Gloria de Campeao retired in 2010 after 25 starts with 9 wins, 6 seconds, and 3 thirds and total career earnings of $9,258,355. He was bred in Brazil and raced there until late in 2007 when he shipped over to France to race at Longchamp once then on to Dubai. Most of his career and the majority of his earnings were in Dubai including a second in the 2009 Dubai World Cup and winning the 2010 Dubai World Cup. His only start in the US was the 2009 Arlington Million where he finished 9th, so he is also one who many think should be left off the list, however, like Espoir City, he is included because of Equibase's qualification rules.

So You Think was born in 2006 and retired in 2012 after a career that spanned 23 races with 14 with, 4 seconds and 1 third and career earnings of $8,696,325. He was bred in New Zealand and mostly raced in Australia until shipping to Europe in 2011 with some success. His only US start was the 2011 Breeders' Cup Classic where he finished 6th after his owner paid a huge supplement just to get him in the race. He didn't race again until the 2012 Dubai World Cup where he finished 4th. He only raced two more times, winning the Tattersalls Gold Cup at the Curragh and the Prince of Wales's Stakes at Royal Ascot.

American Pharoah rose to fame in 2015 when he became the first horse since Affirmed in 1978 to win the Triple Crown. After winning the Kentucky Derby, Preakness Stakes, and Belmont Stakes, he only raced three more times, winning the Haskell Invitational, finishing second in the Travers, and winning the Breeders' Cup Classic, the latter completing the so-called "Grand Slam" of a Triple Crown sweep plus the Classic. He retired after that with 9 wins and 1 second in 11 starts and career earnings of $8,650,300. He is standing as a stallion at Coolmore America (Ashford Stud) in Kentucky.

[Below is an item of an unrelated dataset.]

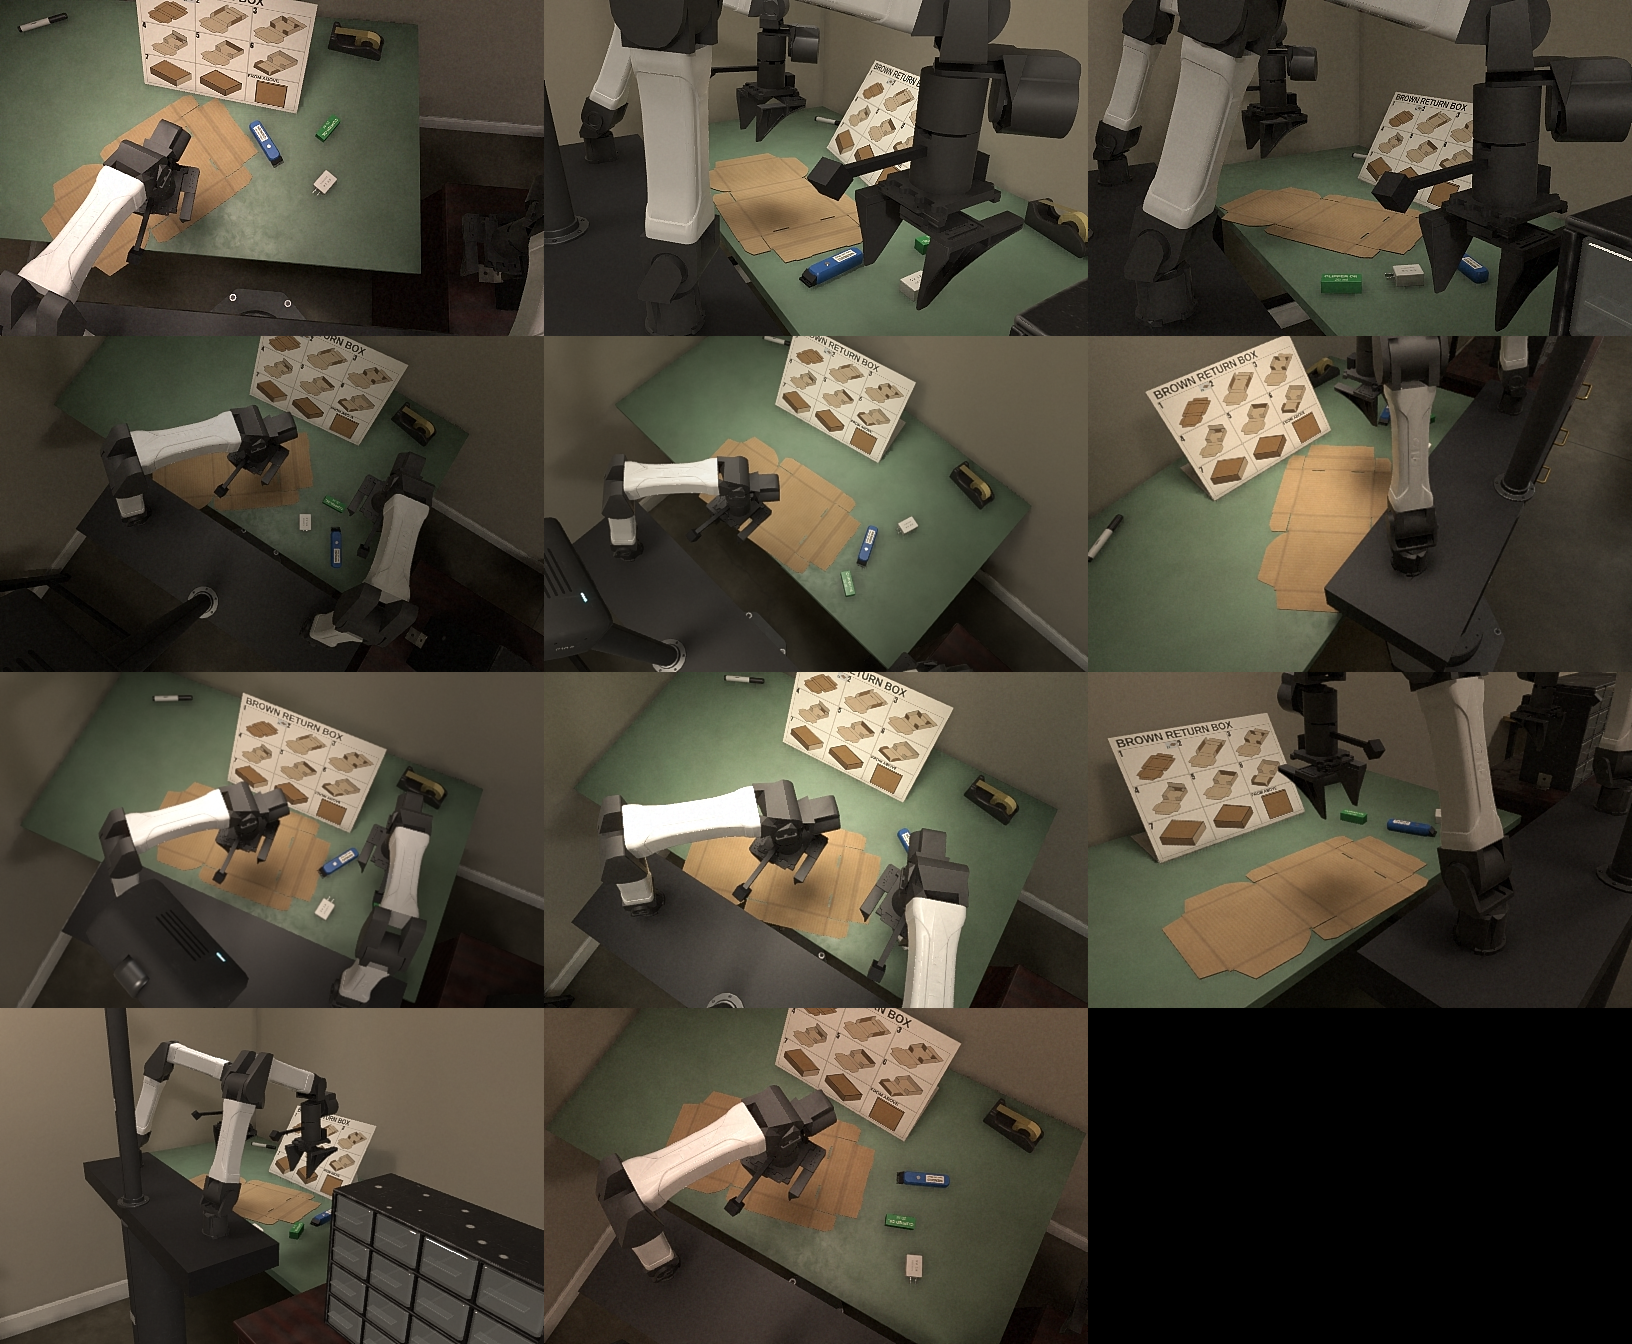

Fantastic Light (#11) was knocked out of the top 10 by Arrogate. He was born in 1996 and retired in 2001. He races a total of 25 times with 12 wins, 5 seconds, and 3 third, and total career earnings of $8,486,957. He started his career in the UK where he won many major races. He raced in the US four times, winning the 2000 Man O'War Stakes, finishing 4th in the 2000 Joe Hirsch Turf Classic, 5th in the 2000 Breeders' Cup Turf, and winning the 2001 Breeders' Cup Turf for his final career start. He also shipped to Dubai to win the 2000 Sheema Classic and 2nd in the 2001 Sheema Classic, to Hong Kong to win the 2000 Hong Kong Cup, and Japan to finish 3rd in the Japan Cup. He stood at stud in England, Japan, and Australia, but was pensioned in 2012 and lives on a farm in Newmarket, England now.